Lactating Hookers

And other low points of Shoot ‘Em Up.

Clive Owen in "Shoot 'Em Up." Click image to expand.
Clive Owen in Shoot ‘Em Up

I know I’m typing myself as hopelessly unhip by not rolling with the amoral “fun” of Shoot ‘Em Up (New Line), a grubby little action spoof with a thrown-together script, a mystifyingly top-notch cast, and a body count to rival the war in Afghanistan. After all, it’s not meant to be taken seriously! It’s a parody of sadism-as-entertainment, not an example of it! I get it that as soon as graphic novels or video games are invoked as references in a movie, we’re all supposed to chuckle indulgently at the content. But I refuse to relinquish my right to be repelled by this nasty piece of work.

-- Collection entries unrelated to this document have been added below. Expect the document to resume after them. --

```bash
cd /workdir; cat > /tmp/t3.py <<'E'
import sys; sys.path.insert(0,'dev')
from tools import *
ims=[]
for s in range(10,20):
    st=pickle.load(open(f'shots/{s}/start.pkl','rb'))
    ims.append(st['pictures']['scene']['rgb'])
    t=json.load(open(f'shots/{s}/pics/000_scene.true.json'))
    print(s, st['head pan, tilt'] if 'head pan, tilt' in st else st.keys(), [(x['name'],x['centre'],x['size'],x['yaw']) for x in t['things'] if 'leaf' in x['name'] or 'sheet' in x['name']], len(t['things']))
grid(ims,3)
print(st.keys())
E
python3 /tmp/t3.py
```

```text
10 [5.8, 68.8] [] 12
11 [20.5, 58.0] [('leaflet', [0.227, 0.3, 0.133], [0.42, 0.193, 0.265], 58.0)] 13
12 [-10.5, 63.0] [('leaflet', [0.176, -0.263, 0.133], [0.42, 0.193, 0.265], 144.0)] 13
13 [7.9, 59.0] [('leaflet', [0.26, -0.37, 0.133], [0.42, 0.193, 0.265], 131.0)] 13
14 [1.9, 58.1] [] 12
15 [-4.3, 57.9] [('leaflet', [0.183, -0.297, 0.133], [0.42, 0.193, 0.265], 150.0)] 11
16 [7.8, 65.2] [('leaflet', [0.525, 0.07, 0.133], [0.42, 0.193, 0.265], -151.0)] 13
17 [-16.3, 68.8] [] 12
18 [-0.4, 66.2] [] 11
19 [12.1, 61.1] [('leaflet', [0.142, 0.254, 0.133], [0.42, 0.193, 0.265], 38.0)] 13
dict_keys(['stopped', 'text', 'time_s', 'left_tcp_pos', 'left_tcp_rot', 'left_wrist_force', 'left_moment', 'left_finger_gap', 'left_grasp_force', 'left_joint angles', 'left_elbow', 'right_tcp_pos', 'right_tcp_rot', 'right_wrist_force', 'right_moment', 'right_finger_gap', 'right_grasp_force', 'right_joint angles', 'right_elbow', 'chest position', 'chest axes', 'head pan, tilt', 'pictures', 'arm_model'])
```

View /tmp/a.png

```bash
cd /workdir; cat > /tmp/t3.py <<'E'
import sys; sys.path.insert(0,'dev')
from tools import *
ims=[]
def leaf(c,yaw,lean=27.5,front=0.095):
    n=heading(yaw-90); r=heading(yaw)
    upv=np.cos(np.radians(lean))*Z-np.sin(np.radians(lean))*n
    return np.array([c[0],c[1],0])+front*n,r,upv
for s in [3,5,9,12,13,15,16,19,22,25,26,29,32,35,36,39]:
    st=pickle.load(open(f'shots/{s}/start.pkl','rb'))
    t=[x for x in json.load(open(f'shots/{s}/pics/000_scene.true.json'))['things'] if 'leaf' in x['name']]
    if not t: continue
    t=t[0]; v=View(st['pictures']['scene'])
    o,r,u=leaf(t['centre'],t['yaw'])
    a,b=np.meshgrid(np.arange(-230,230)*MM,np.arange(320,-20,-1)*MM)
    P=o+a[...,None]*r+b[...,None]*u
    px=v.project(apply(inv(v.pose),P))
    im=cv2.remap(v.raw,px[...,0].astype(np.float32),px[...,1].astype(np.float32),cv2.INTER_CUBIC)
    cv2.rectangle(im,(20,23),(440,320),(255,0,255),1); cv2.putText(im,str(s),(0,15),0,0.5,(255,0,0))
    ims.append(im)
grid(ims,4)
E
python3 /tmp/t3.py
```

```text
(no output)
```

Not least among Shoot ‘Em Up’s aesthetic crimes is its barefaced (not to mention tediously redundant) larceny from a truly great work of popular art: Warner Bros. cartoons. Our nihilistic hero, Mr. Smith (Clive Owen), is munching on a carrot, Bugs Bunny-style, when a pregnant woman rushes by, pursued by an armed man. During the ensuing gun battle, Mr. Smith manages to kill a man using only a carrot, deliver the baby, sever the umbilical cord with a bullet, and carry the woman and child to safety. But the mother is killed by a member of the assassin’s gang, leaving Smith responsible for the newborn. That’s where your lactating hooker comes in.

Donna Quintana, a bizarre concoction of a character played (or should I say, phonetically sounded out) by Monica Bellucci, spends her days in a specialty brothel suckling middle-aged pervs (how her milk came in at all will be explained later, in some maudlin downtime between gunfights). She’s conscripted as a wet nurse for the infant, whom they name Oliver, after Oliver Twist. But, like that orphan, the poor lad’s troubles are far from over. As it turns out, a crazed gangster/businessman named Hertz (Paul Giamatti) is bent on killing the baby in order to protect the secret of a dying U.S. senator who’s breeding babies for a last-ditch marrow transplant. These goings-on are intimately, yet incoherently, connected with the gun lobby, thus allowing Mr. Smith the unique opportunity to advocate for gun control between pauses to reload.

Believe it or not, that plot sounded better on paper than it reads on the screen. If all of this nonsense was played as a genre pastiche—like the Airplane! movies, say, or last year’s delightful Hot FuzzShoot ‘Em Up might have been lighthearted in tone. Instead, Michael Davis, who seems to have scribbled the dialogue with one hand while operating a gaming joystick with the other, hides behind some vague notion of camp as a pretext to imagine awful things happening to people’s bodies. Innumerable (and indistinguishable) baddies are eviscerated, tortured, thrown out of planes, and impaled on root vegetables—but hey, it’s all in the name of protecting a baby. The way the infant’s helplessness is milked indiscriminately for tears, laughs, or thrills, according to the plot’s demands, is another of the movie’s moral low points.

Clive Owen is making a career of delivering newborns and smuggling them to safety against impossible odds—he performed the same office in last year’s sublime Children of Men, a work so profoundly divergent from Shoot ‘Em Up that it seems misleading to call them both “movies.” Owen, Giamatti, and Bellucci—all fine actors at the peak of hireability—must have been coming off a collective coke bender when they agreed to be in this murky, straight-to-video-looking piece of crud (which gets extra points off for doing the lamest job ever of trying to pass off Toronto as New York. Why not just set the movie in Canada and be done with it?).

Davis has cited John Woo’s cult classic Hardboiled (in which Chow Yun-Fat rescues a baby in the midst of a gunfight) as an influence, proving once again that watching cool movies is a less-than-sufficient apprenticeship for making cool movies. He would have done well to recruit script doctors from the participants in Slate’s recent action-movie one-liner contest, who might have stepped in to prevent some of the worst pre- and post-gunshot wisecracks in recent memory: “He who leads from the rear takes it in the rear”; “Guns don’t kill people … but they sure help”; and, perhaps most painfully for the Chuck Jones fans among us, “What’s up, doc?”